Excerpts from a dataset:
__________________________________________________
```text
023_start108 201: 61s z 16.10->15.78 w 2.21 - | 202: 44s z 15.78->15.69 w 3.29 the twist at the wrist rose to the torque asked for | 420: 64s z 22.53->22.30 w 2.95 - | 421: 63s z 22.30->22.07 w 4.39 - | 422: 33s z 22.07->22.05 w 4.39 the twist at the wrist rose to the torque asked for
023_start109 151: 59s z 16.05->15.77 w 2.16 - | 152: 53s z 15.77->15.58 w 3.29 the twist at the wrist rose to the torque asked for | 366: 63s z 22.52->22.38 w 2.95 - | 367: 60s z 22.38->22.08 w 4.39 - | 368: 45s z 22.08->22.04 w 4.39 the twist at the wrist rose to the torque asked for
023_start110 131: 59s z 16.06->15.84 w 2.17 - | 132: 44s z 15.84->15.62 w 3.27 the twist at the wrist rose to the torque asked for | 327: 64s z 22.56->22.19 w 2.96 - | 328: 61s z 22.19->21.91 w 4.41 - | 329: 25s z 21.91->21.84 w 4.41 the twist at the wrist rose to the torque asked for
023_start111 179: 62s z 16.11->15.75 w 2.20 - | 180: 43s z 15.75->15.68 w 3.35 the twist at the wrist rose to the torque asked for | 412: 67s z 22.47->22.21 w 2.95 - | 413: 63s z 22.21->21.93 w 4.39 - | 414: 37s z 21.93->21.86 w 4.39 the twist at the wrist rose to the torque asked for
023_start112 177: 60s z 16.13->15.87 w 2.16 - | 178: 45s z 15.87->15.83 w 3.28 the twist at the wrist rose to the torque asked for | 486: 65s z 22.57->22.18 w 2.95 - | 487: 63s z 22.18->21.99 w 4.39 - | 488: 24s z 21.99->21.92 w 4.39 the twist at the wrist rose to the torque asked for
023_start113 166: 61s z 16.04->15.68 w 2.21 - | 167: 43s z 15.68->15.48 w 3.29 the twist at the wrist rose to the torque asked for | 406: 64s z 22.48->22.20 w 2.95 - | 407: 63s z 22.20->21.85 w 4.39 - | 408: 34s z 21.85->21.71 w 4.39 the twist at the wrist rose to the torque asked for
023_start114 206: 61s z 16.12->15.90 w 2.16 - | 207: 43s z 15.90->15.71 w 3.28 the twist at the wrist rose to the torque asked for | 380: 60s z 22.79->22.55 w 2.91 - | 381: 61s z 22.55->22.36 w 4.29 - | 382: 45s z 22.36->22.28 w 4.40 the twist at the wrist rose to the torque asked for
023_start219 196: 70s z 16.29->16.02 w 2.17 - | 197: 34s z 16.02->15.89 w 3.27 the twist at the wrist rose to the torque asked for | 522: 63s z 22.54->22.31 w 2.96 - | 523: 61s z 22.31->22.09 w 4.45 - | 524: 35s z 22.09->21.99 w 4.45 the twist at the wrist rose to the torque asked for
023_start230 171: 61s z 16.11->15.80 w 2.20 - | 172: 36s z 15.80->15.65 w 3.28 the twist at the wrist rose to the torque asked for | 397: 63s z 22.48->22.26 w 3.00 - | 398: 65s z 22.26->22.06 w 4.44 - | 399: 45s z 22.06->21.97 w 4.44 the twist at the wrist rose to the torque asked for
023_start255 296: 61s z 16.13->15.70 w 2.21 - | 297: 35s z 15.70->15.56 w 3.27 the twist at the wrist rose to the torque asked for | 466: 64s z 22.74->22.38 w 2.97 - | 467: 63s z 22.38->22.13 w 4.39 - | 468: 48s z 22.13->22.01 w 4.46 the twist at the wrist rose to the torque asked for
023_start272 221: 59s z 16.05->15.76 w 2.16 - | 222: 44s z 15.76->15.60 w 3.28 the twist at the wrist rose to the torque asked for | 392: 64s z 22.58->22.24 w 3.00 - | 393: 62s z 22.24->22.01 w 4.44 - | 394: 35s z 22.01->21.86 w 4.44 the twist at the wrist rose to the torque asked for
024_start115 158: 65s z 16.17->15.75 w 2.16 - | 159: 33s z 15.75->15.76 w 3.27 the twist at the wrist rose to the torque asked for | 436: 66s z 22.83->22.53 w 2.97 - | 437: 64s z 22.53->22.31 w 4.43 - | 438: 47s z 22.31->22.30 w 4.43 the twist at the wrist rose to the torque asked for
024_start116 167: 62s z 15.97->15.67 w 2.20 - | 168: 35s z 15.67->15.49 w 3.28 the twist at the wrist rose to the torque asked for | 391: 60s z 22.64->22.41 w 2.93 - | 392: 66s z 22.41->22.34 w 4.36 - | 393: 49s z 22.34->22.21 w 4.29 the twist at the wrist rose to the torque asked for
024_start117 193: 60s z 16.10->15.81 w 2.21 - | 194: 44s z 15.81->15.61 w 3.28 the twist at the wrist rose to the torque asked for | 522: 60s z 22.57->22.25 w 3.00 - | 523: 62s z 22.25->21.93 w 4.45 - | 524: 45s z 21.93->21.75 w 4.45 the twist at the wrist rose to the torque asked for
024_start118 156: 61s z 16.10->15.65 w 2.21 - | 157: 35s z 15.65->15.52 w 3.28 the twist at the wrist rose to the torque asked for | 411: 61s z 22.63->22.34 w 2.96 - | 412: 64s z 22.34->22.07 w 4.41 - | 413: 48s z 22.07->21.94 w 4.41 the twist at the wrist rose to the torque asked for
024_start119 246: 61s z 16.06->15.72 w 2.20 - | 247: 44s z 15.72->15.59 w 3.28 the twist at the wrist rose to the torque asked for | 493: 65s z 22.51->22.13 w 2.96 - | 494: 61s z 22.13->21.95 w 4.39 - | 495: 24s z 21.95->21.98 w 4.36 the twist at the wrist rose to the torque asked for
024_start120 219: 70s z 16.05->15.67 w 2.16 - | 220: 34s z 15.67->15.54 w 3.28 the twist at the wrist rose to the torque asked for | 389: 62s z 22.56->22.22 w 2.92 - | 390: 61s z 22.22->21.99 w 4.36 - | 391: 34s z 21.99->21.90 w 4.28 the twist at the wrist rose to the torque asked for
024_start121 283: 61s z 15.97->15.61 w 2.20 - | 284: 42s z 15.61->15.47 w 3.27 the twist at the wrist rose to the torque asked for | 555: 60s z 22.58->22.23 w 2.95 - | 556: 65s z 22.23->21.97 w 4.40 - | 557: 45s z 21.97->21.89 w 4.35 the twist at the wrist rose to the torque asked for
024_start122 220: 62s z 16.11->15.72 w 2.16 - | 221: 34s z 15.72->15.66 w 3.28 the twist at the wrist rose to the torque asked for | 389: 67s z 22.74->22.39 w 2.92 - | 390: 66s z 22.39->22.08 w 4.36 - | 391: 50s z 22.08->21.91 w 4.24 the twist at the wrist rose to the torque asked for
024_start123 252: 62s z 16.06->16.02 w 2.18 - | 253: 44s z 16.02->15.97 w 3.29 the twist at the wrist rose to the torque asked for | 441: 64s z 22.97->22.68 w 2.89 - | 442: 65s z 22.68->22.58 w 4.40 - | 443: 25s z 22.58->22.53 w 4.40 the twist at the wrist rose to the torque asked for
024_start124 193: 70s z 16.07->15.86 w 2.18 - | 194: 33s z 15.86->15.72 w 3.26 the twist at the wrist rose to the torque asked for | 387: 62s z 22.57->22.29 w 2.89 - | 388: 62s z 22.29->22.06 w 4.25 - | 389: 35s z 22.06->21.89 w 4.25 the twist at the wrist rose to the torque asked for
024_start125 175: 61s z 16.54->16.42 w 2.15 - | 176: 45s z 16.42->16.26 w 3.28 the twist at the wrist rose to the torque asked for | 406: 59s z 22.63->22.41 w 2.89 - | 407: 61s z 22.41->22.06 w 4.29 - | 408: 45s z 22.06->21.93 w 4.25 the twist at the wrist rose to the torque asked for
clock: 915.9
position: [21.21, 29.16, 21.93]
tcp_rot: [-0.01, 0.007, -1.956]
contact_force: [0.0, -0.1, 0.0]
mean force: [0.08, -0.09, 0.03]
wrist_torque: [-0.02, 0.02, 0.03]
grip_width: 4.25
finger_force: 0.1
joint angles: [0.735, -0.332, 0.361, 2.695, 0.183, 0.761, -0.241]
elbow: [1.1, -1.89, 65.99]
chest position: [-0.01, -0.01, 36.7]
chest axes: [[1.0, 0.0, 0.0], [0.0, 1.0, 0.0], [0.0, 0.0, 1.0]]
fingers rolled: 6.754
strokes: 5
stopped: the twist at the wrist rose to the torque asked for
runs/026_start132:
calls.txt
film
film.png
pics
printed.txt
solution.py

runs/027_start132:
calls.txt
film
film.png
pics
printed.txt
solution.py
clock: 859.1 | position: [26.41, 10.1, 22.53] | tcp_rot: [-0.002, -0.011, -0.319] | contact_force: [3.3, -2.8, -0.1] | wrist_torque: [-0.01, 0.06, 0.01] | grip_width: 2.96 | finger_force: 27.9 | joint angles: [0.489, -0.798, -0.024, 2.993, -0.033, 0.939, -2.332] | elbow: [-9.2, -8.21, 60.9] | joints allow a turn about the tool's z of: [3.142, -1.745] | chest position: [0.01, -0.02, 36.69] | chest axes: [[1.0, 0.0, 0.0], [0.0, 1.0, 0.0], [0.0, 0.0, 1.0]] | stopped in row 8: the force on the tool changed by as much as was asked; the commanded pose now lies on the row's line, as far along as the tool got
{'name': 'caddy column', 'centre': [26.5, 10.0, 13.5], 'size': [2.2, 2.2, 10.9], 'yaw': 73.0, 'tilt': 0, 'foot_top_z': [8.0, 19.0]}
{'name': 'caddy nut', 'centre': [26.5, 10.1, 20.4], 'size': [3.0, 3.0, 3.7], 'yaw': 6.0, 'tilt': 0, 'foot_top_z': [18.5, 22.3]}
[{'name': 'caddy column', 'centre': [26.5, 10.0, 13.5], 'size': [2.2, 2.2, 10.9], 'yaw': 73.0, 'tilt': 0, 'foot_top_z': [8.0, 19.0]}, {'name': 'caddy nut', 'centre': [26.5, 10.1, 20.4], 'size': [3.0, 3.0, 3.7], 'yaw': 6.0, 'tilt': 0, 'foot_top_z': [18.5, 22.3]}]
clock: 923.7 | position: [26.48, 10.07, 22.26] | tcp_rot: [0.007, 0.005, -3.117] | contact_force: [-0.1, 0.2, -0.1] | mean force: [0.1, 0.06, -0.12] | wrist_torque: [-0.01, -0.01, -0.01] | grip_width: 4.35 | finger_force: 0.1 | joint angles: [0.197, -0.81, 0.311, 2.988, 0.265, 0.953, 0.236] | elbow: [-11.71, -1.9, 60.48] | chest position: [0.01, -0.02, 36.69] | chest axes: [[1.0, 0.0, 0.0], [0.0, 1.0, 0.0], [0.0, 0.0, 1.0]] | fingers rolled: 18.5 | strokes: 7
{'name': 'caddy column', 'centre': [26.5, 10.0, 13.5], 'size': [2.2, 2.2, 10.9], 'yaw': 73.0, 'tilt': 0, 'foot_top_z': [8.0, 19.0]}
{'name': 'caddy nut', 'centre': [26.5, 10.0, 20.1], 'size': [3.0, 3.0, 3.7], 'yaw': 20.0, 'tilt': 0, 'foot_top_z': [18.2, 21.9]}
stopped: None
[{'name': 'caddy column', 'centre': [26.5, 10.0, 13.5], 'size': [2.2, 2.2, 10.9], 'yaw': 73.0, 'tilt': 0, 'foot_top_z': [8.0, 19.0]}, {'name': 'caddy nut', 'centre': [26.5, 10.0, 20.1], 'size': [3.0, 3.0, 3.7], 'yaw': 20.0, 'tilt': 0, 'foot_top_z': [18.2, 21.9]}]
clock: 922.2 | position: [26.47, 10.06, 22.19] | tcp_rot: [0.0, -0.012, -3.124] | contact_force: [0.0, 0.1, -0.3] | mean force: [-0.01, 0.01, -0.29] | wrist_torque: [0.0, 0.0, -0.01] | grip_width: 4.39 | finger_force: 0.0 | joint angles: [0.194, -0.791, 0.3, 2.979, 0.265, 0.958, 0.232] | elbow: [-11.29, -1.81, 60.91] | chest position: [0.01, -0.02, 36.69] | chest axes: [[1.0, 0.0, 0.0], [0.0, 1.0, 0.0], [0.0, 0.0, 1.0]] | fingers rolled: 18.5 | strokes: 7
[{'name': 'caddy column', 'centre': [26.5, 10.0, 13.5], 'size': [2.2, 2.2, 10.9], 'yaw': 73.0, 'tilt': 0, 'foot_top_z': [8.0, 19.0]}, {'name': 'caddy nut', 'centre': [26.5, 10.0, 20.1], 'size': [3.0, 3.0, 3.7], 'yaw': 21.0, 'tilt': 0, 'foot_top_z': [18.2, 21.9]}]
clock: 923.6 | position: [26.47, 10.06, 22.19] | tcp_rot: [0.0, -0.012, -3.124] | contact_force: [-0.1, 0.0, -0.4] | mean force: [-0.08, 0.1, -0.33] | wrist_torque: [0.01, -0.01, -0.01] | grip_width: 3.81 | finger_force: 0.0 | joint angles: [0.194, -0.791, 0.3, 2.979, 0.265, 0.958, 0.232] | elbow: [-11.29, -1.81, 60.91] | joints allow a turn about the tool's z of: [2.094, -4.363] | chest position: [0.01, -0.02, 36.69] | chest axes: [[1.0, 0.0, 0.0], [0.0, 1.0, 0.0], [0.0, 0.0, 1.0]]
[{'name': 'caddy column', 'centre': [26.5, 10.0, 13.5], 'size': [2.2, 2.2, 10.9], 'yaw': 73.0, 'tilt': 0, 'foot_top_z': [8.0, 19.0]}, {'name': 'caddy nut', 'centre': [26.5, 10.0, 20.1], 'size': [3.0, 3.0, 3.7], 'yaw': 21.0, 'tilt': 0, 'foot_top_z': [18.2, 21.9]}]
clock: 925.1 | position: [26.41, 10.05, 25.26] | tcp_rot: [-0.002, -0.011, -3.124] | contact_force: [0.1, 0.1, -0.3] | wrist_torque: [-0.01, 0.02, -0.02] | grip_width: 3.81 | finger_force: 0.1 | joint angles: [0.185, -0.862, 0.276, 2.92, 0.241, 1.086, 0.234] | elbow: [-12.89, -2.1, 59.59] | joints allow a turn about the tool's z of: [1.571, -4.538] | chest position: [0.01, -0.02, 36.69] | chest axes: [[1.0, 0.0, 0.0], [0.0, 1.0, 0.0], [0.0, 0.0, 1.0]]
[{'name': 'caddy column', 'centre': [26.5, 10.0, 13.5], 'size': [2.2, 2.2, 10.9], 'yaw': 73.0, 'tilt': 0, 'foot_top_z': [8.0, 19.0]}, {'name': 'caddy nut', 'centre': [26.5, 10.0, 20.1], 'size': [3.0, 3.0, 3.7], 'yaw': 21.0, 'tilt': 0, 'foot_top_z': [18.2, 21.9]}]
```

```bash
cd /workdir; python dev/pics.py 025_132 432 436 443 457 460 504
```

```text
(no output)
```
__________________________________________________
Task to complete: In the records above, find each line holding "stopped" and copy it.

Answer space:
stopped: the twist at the wrist rose to the torque asked for
clock: 859.1 | position: [26.41, 10.1, 22.53] | tcp_rot: [-0.002, -0.011, -0.319] | contact_force: [3.3, -2.8, -0.1] | wrist_torque: [-0.01, 0.06, 0.01] | grip_width: 2.96 | finger_force: 27.9 | joint angles: [0.489, -0.798, -0.024, 2.993, -0.033, 0.939, -2.332] | elbow: [-9.2, -8.21, 60.9] | joints allow a turn about the tool's z of: [3.142, -1.745] | chest position: [0.01, -0.02, 36.69] | chest axes: [[1.0, 0.0, 0.0], [0.0, 1.0, 0.0], [0.0, 0.0, 1.0]] | stopped in row 8: the force on the tool changed by as much as was asked; the commanded pose now lies on the row's line, as far along as the tool got
stopped: None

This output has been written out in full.